We will use these two techniques to construct our better moving average, after we explore the first one a little more closely.
Fixing Overshoot
An n-day EMA has smoothing constant alpha=2/(n+1) and a lag of (n-1)/2.
Thus EMA (3) has lag 1, and EMA (11) has lag 5. Figure 2 shows that, if I am willing to incur 5 days of lag, I get a smoother moving average if I run EMA (3) through itself 5 times than if I just take EMA (11) once.
This suggests that if EPMA and DEMA have 0 or low lag, why not run fast versions (eg DEMA (3)) through themselves many times to achieve a smooth result? The problem is that multiple runs though these filters increase their tendency to overshoot the data, giving an unusable result. This is because the amplitude response of DEMA and EPMA is greater than 1 at certain frequencies, giving a gain of much greater than 1 at these frequencies when run though themselves multiple times. Figure 3 shows DEMA (7) and EPMA(7) run through themselves 3 times. DEMA^3 has serious overshoot, and EPMA^3 is terrible.
The solution to the overshoot problem is to recall what we are doing with twicing:
DEMA (n) = EMA (n) + EMA (time series - EMA (n))
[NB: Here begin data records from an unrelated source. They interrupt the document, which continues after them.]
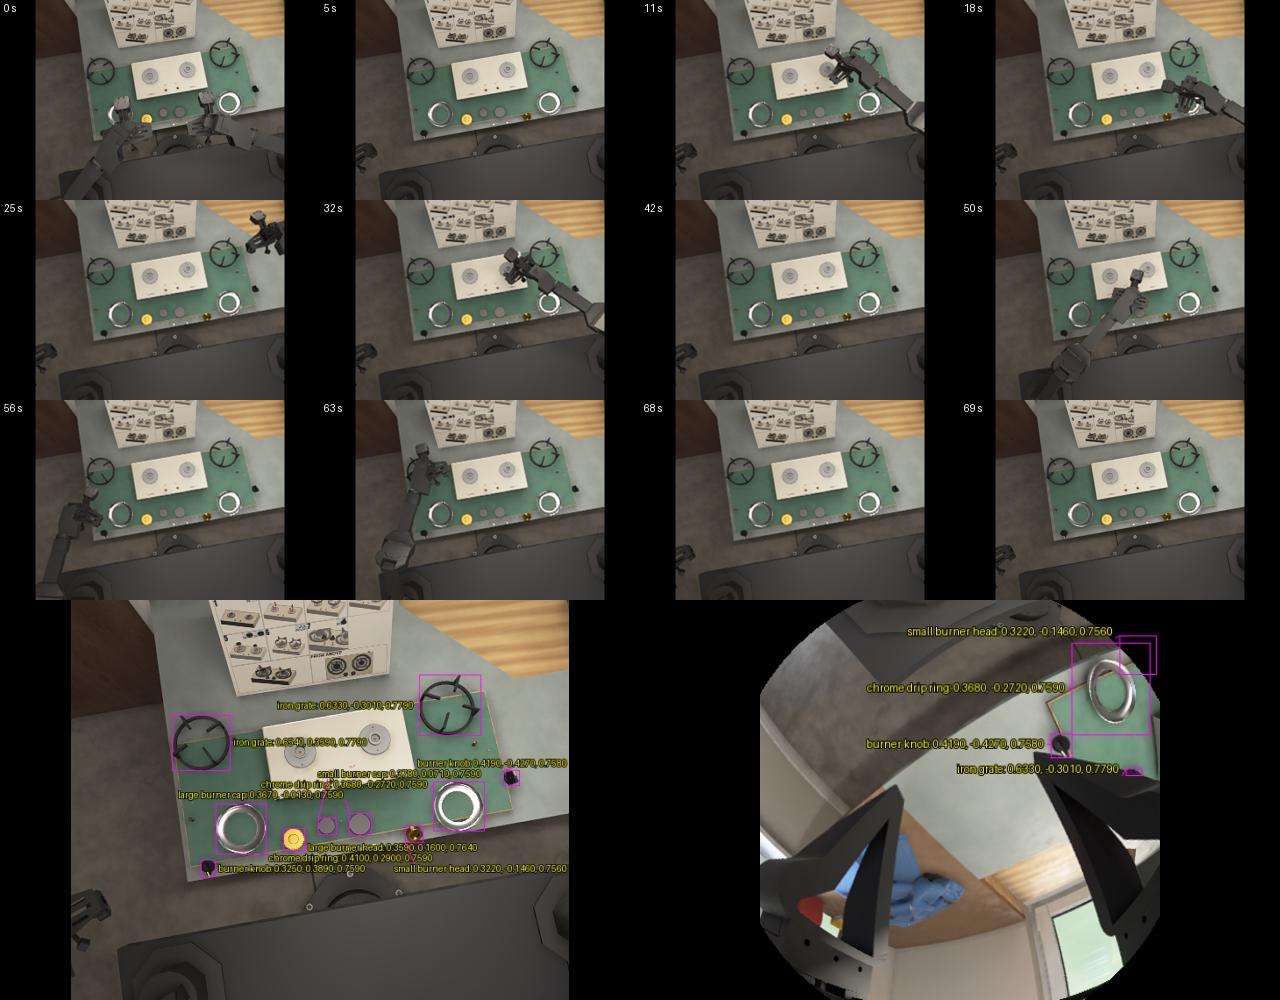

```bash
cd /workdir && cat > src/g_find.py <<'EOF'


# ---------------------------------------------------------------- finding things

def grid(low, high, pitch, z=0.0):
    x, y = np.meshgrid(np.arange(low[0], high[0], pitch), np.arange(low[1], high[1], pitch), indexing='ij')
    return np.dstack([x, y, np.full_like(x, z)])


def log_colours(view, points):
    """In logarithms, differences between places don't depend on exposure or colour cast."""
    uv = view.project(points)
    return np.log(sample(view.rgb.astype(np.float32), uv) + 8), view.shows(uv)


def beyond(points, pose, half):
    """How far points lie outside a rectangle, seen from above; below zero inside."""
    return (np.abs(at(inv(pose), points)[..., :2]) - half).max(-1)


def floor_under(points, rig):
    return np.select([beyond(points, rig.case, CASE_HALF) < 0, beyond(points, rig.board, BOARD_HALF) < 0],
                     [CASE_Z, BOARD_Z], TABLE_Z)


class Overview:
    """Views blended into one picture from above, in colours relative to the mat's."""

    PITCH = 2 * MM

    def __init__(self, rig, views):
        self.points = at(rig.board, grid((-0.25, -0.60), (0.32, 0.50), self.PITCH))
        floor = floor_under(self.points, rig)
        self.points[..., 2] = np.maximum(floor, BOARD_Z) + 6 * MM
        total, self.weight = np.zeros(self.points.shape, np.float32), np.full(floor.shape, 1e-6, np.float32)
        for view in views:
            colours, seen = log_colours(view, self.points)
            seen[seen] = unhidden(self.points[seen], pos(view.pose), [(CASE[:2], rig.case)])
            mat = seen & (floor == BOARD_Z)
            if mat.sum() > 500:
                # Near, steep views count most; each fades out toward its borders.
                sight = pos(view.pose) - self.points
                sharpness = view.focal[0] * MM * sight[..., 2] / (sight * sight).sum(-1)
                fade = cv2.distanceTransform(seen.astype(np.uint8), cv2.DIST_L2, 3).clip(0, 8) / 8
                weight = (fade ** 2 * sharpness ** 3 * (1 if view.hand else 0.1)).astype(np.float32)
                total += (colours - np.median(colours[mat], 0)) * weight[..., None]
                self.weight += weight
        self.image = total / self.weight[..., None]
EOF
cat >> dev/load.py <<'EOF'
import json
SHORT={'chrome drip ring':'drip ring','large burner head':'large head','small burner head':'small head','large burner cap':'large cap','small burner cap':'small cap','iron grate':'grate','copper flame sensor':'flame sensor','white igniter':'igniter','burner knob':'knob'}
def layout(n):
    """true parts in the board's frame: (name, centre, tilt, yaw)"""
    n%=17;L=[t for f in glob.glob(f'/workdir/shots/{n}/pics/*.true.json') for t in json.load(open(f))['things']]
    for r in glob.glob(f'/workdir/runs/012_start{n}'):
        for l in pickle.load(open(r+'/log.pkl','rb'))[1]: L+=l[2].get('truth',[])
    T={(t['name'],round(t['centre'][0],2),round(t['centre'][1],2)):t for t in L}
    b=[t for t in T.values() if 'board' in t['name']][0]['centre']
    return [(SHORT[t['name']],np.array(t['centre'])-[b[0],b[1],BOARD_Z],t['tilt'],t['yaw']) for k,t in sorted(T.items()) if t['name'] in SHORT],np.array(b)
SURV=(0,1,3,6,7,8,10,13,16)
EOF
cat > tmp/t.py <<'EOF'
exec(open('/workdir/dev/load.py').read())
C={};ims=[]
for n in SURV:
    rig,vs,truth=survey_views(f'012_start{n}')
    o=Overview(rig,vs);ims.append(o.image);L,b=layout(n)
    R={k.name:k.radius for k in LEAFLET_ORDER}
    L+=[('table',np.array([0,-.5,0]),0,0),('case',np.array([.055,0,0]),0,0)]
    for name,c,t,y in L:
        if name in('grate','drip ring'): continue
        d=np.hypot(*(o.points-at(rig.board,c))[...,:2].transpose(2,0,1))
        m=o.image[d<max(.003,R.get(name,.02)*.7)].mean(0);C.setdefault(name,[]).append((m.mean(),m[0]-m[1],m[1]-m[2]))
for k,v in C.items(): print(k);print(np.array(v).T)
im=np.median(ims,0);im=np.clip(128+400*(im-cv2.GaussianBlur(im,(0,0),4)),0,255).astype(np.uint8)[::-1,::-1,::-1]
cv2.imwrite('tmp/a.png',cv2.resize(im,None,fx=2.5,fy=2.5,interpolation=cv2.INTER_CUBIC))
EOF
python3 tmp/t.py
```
The second term is adding, in effect, a smooth version of the derivative to the EMA to achieve DEMA . The derivative term determines how hot the moving average's response to linear trends will be. We need to simply turn down the volume to achieve our basic building block:
EMA (n) + EMA (time series - EMA (n))*.7;
This is algebraically the same as:
EMA (n)*1.7-EMA( EMA (n))*.7;
I have chosen .7 as my volume factor, but the general formula (which I call "Generalized Dema") is:
GD (n,v) = EMA (n)*(1+v)-EMA( EMA (n))*v,
Where v ranges between 0 and 1. When v=0, GD is just an EMA , and when v=1, GD is DEMA . In between, GD is a cooler DEMA . By using a value for v less than 1 (I like .7), we cure the multiple DEMA overshoot problem, at the cost of accepting some additional phase delay. Now we can run GD through itself multiple times to define a new, smoother moving average T3 that does not overshoot the data:
T3(n) = GD ( GD ( GD (n)))
In filter theory parlance, T3 is a six-pole non-linear Kalman filter. Kalman filters are ones which use the error (in this case (time series - EMA (n)) to correct themselves. In Technical Analysis , these are called Adaptive Moving Averages; they track the time series more aggressively when it is making large moves.